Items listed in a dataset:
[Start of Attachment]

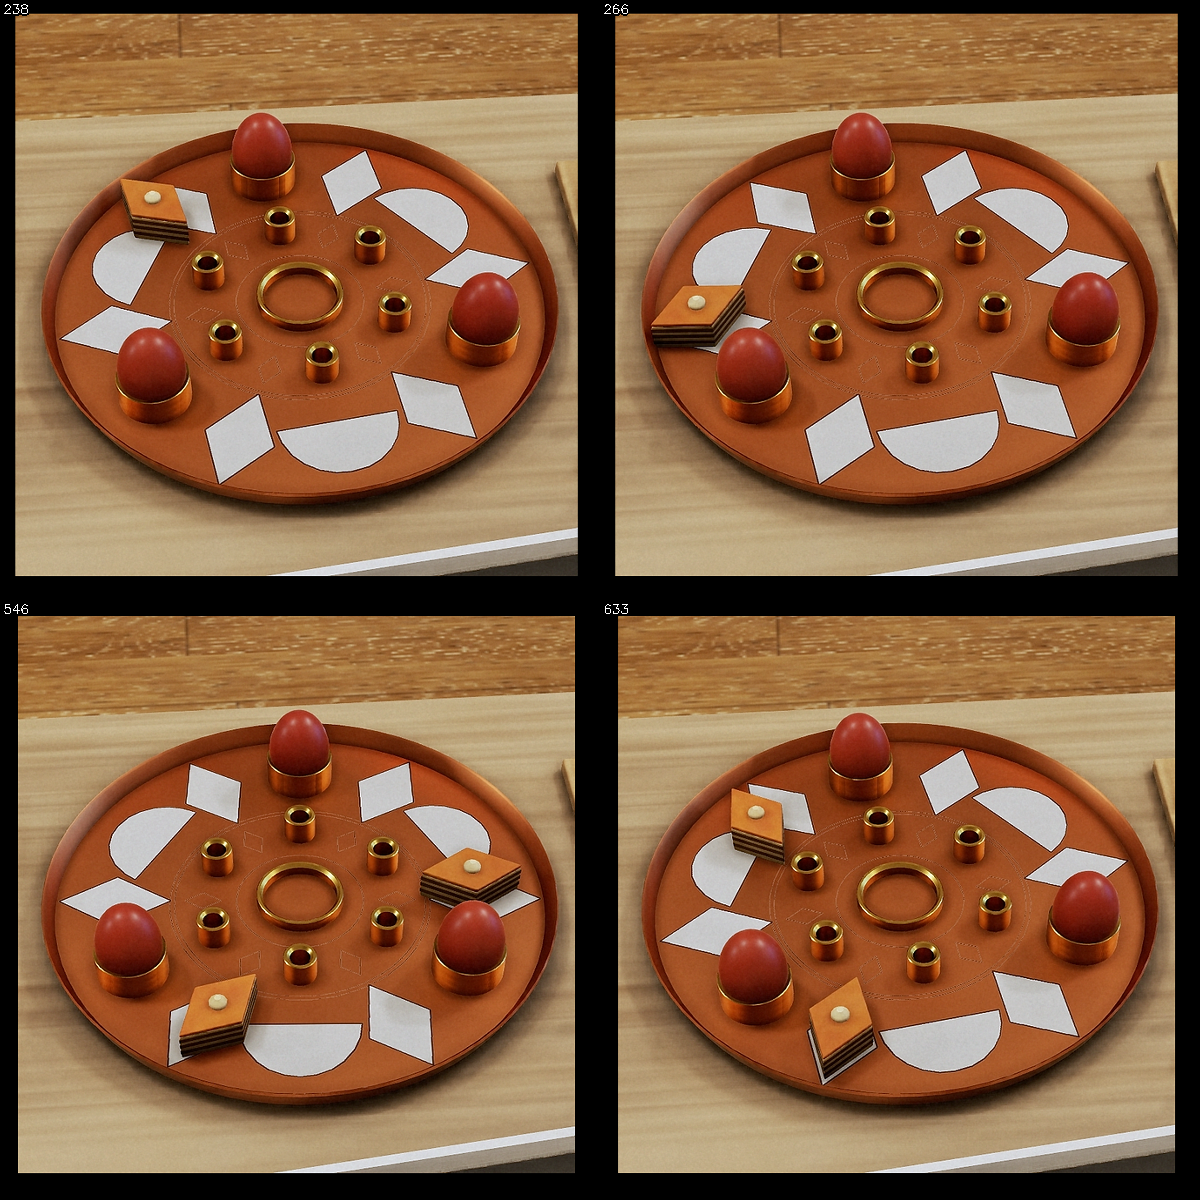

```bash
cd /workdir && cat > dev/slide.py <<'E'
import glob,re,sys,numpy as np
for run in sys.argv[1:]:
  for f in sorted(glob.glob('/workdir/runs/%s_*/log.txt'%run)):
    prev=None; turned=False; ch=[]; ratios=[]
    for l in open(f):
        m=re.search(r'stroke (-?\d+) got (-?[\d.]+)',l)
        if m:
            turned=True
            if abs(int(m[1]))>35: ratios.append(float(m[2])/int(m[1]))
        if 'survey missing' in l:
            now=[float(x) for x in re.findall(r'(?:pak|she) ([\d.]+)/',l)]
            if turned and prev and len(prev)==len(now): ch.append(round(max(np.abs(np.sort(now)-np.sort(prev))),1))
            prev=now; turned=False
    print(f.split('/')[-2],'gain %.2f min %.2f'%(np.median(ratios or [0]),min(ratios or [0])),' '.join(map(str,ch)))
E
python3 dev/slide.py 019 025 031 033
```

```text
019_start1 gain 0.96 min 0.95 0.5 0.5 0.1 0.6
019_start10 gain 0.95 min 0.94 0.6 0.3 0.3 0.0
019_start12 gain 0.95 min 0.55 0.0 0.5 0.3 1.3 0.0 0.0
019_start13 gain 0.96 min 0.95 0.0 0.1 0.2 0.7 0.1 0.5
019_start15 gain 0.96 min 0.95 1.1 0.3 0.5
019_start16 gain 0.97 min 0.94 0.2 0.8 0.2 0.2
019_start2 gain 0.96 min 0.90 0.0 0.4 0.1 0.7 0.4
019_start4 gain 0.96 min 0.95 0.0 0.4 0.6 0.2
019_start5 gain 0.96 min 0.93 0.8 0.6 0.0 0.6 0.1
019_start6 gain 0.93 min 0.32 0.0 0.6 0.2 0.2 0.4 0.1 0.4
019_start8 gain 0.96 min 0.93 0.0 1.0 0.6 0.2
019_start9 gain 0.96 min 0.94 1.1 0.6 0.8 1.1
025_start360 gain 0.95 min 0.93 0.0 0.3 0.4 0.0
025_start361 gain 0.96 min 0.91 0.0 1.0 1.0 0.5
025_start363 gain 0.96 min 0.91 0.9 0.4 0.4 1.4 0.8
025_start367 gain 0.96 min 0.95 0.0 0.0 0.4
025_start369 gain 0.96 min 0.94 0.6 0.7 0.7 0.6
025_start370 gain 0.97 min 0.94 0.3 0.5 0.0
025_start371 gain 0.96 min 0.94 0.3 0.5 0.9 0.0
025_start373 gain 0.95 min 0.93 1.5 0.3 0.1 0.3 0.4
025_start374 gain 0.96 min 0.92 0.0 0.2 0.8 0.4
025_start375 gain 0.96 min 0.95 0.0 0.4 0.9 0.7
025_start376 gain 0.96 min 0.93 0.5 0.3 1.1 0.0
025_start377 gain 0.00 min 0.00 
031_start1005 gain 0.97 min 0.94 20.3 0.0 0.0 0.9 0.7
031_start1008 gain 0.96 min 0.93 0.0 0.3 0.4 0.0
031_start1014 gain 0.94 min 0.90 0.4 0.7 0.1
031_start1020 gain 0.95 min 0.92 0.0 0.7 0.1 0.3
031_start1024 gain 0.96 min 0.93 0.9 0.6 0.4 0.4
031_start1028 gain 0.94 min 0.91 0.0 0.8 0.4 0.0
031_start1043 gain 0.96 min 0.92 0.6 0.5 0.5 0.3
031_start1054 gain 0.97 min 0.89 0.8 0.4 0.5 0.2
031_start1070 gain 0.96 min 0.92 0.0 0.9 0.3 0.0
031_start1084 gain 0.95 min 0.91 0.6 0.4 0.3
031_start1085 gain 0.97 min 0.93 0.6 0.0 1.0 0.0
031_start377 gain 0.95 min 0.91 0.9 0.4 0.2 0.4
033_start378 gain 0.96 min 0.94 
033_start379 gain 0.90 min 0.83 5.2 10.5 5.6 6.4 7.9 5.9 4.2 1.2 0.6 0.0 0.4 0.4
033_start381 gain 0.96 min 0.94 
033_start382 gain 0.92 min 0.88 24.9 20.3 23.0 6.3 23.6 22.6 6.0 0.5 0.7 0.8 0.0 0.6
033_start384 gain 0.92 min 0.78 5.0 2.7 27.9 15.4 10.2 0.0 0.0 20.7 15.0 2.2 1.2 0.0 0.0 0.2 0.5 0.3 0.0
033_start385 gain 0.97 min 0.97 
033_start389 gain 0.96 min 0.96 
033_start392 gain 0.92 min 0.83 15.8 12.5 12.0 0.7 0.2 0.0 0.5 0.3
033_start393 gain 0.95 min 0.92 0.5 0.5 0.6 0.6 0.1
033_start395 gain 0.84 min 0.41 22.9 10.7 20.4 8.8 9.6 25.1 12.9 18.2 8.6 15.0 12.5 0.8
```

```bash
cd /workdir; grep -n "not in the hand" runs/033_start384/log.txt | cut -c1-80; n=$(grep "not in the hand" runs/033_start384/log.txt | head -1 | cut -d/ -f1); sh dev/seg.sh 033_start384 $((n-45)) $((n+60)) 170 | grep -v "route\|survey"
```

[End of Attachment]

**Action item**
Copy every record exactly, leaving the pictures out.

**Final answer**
```bash
cd /workdir && cat > dev/slide.py <<'E'
import glob,re,sys,numpy as np
for run in sys.argv[1:]:
  for f in sorted(glob.glob('/workdir/runs/%s_*/log.txt'%run)):
    prev=None; turned=False; ch=[]; ratios=[]
    for l in open(f):
        m=re.search(r'stroke (-?\d+) got (-?[\d.]+)',l)
        if m:
            turned=True
            if abs(int(m[1]))>35: ratios.append(float(m[2])/int(m[1]))
        if 'survey missing' in l:
            now=[float(x) for x in re.findall(r'(?:pak|she) ([\d.]+)/',l)]
            if turned and prev and len(prev)==len(now): ch.append(round(max(np.abs(np.sort(now)-np.sort(prev))),1))
            prev=now; turned=False
    print(f.split('/')[-2],'gain %.2f min %.2f'%(np.median(ratios or [0]),min(ratios or [0])),' '.join(map(str,ch)))
E
python3 dev/slide.py 019 025 031 033
```

```text
019_start1 gain 0.96 min 0.95 0.5 0.5 0.1 0.6
019_start10 gain 0.95 min 0.94 0.6 0.3 0.3 0.0
019_start12 gain 0.95 min 0.55 0.0 0.5 0.3 1.3 0.0 0.0
019_start13 gain 0.96 min 0.95 0.0 0.1 0.2 0.7 0.1 0.5
019_start15 gain 0.96 min 0.95 1.1 0.3 0.5
019_start16 gain 0.97 min 0.94 0.2 0.8 0.2 0.2
019_start2 gain 0.96 min 0.90 0.0 0.4 0.1 0.7 0.4
019_start4 gain 0.96 min 0.95 0.0 0.4 0.6 0.2
019_start5 gain 0.96 min 0.93 0.8 0.6 0.0 0.6 0.1
019_start6 gain 0.93 min 0.32 0.0 0.6 0.2 0.2 0.4 0.1 0.4
019_start8 gain 0.96 min 0.93 0.0 1.0 0.6 0.2
019_start9 gain 0.96 min 0.94 1.1 0.6 0.8 1.1
025_start360 gain 0.95 min 0.93 0.0 0.3 0.4 0.0
025_start361 gain 0.96 min 0.91 0.0 1.0 1.0 0.5
025_start363 gain 0.96 min 0.91 0.9 0.4 0.4 1.4 0.8
025_start367 gain 0.96 min 0.95 0.0 0.0 0.4
025_start369 gain 0.96 min 0.94 0.6 0.7 0.7 0.6
025_start370 gain 0.97 min 0.94 0.3 0.5 0.0
025_start371 gain 0.96 min 0.94 0.3 0.5 0.9 0.0
025_start373 gain 0.95 min 0.93 1.5 0.3 0.1 0.3 0.4
025_start374 gain 0.96 min 0.92 0.0 0.2 0.8 0.4
025_start375 gain 0.96 min 0.95 0.0 0.4 0.9 0.7
025_start376 gain 0.96 min 0.93 0.5 0.3 1.1 0.0
025_start377 gain 0.00 min 0.00 
031_start1005 gain 0.97 min 0.94 20.3 0.0 0.0 0.9 0.7
031_start1008 gain 0.96 min 0.93 0.0 0.3 0.4 0.0
031_start1014 gain 0.94 min 0.90 0.4 0.7 0.1
031_start1020 gain 0.95 min 0.92 0.0 0.7 0.1 0.3
031_start1024 gain 0.96 min 0.93 0.9 0.6 0.4 0.4
031_start1028 gain 0.94 min 0.91 0.0 0.8 0.4 0.0
031_start1043 gain 0.96 min 0.92 0.6 0.5 0.5 0.3
031_start1054 gain 0.97 min 0.89 0.8 0.4 0.5 0.2
031_start1070 gain 0.96 min 0.92 0.0 0.9 0.3 0.0
031_start1084 gain 0.95 min 0.91 0.6 0.4 0.3
031_start1085 gain 0.97 min 0.93 0.6 0.0 1.0 0.0
031_start377 gain 0.95 min 0.91 0.9 0.4 0.2 0.4
033_start378 gain 0.96 min 0.94 
033_start379 gain 0.90 min 0.83 5.2 10.5 5.6 6.4 7.9 5.9 4.2 1.2 0.6 0.0 0.4 0.4
033_start381 gain 0.96 min 0.94 
033_start382 gain 0.92 min 0.88 24.9 20.3 23.0 6.3 23.6 22.6 6.0 0.5 0.7 0.8 0.0 0.6
033_start384 gain 0.92 min 0.78 5.0 2.7 27.9 15.4 10.2 0.0 0.0 20.7 15.0 2.2 1.2 0.0 0.0 0.2 0.5 0.3 0.0
033_start385 gain 0.97 min 0.97 
033_start389 gain 0.96 min 0.96 
033_start392 gain 0.92 min 0.83 15.8 12.5 12.0 0.7 0.2 0.0 0.5 0.3
033_start393 gain 0.95 min 0.92 0.5 0.5 0.6 0.6 0.1
033_start395 gain 0.84 min 0.41 22.9 10.7 20.4 8.8 9.6 25.1 12.9 18.2 8.6 15.0 12.5 0.8
```

```bash
cd /workdir; grep -n "not in the hand" runs/033_start384/log.txt | cut -c1-80; n=$(grep "not in the hand" runs/033_start384/log.txt | head -1 | cut -d/ -f1); sh dev/seg.sh 033_start384 $((n-45)) $((n+60)) 170 | grep -v "route\|survey"
```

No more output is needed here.